Les comprendre permet d’anticiper les besoins de financement, de mieux piloter l’activité et d’éviter certaines tensions de trésorerie, en particulier lorsque l’entreprise se développe.
Le cycle de trésorerie de l’entreprise
Avant de détailler ces indicateurs, il est utile de rappeler le fonctionnement du cycle économique d’une entreprise, comme nous l’avons expliqué dans l’article consacré au BFR.
Dans la plupart des PME, l’activité suit un enchaînement simple :
l’entreprise achète des matières premières ou des marchandises
elle les stocke ou les transforme
elle vend ses produits ou ses services
elle est payée par ses clients plusieurs semaines ou plusieurs mois plus tard
Pendant toute cette période, l’entreprise doit avancer de la trésorerie.
Elle paie ses fournisseurs, finance ses stocks et supporte ses charges, alors que les encaissements clients arrivent plus tard.
Ce décalage financier crée ce que l’on appelle le Besoin en Fonds de Roulement (BFR).
Les indicateurs DSO, DPO et DIO permettent précisément de mesurer ces décalages dans le cycle d’exploitation.

Lecture simplifiée du cycle de trésorerie
Le cycle de trésorerie d’une entreprise peut être résumé en quatre étapes.
1. Achat des matières premières ou marchandises
L’entreprise achète les ressources nécessaires à son activité et doit payer ses fournisseurs selon les conditions prévues (par exemple 30 ou 60 jours).
2. Production ou stockage
Les matières sont transformées ou stockées avant d’être vendues.
Pendant cette période, une partie de la trésorerie est immobilisée dans les stocks.
3. Vente aux clients
L’entreprise livre ses produits ou réalise sa prestation de service, puis émet une facture.
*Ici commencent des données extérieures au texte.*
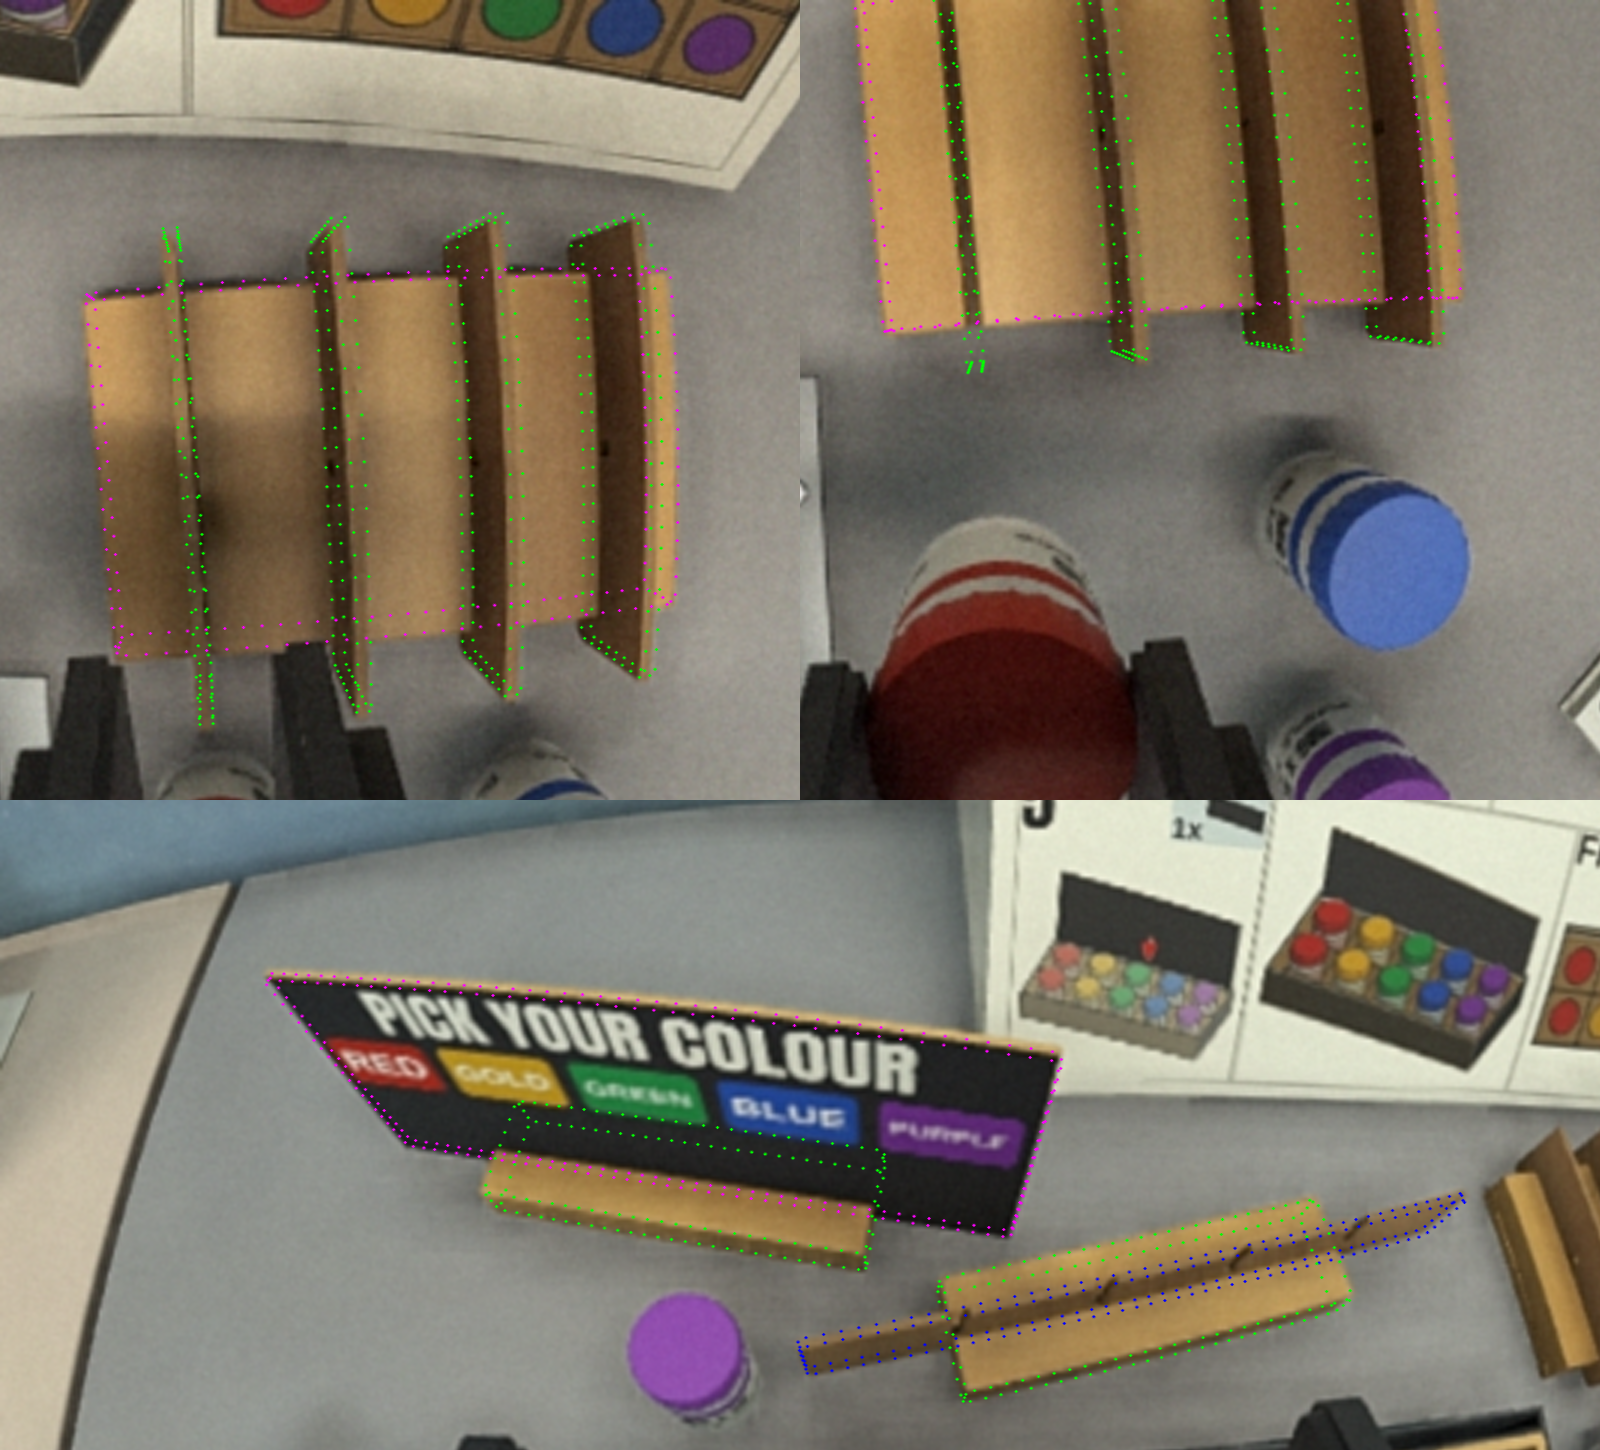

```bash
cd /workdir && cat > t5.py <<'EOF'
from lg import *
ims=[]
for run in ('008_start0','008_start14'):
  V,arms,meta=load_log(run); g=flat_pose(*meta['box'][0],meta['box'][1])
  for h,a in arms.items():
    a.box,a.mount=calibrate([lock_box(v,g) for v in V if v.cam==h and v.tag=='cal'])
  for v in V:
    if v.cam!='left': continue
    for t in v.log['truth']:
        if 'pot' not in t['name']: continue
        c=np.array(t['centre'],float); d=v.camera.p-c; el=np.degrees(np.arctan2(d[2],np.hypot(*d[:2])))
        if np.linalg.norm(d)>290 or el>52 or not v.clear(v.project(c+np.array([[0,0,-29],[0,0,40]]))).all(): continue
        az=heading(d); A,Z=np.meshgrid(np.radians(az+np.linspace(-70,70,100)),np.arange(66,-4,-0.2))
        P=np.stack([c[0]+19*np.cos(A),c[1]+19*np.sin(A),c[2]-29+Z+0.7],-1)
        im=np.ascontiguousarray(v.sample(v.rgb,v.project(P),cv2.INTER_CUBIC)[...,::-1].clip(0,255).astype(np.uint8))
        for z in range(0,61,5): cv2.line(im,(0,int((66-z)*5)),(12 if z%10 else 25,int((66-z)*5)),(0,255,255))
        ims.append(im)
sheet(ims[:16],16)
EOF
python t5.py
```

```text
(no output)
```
4. Encaissement de la facture
Le client règle la facture après un certain délai, souvent 30, 60 ou parfois 90 jours.
Cette séquence montre que la trésorerie circule plus lentement que l’activité.
C’est précisément pour mesurer ces délais que l’on utilise les indicateurs DSO, DPO et DIO, qui décrivent la vitesse à laquelle l’argent entre et sort de l’entreprise.
Le DSO : délai moyen de paiement des clients
Le DSO (Days Sales Outstanding) mesure le temps moyen que mettent les clients à payer leurs factures.
Autrement dit, il indique combien de jours s’écoulent entre la vente et l’encaissement de l’argent.
Formule simplifiée
DSO = (Créances clients / Chiffre d’affaires) × 365
Exemple
Une PME industrielle réalise :
2 000 000 € de chiffre d’affaires annuel
400 000 € de créances clients
Le calcul est le suivant :
DSO = (400 000 / 2 000 000) × 365
DSO = 73 jours
Cela signifie que l’entreprise attend en moyenne 73 jours pour être payée après avoir réalisé une vente.
Pourquoi le DSO est important ?
Plus le DSO est élevé :
plus la trésorerie est immobilisée dans les factures en attente de paiement
plus le risque d’impayé augmente
plus l’entreprise doit financer son activité pendant une période longue
Dans certaines PME industrielles ou de transport, il n’est pas rare d’observer des délais réels de 60 à 90 jours, même lorsque les factures sont émises avec des conditions de paiement à 30 jours.
Cela montre que le délai théorique et le délai réel peuvent être très différents, ce qui peut avoir un impact important sur la trésorerie.
Lecture concrète du DSO
Il est possible d’interpréter ce résultat en termes de trésorerie immobilisée, chaque jour de délai de paiement représentant environ :
2 000 000 € / 365 ≈ 5 480 € de chiffre d’affaires par jour
Avec un DSO de 73 jours, cela signigie que l’entreprise a donc environ :
73 × 5 480 ≈ 400 000 € immobilisés dans ses créances clients
Autrement dit, 400 000 € de trésorerie sont en attente de paiement chez les clients.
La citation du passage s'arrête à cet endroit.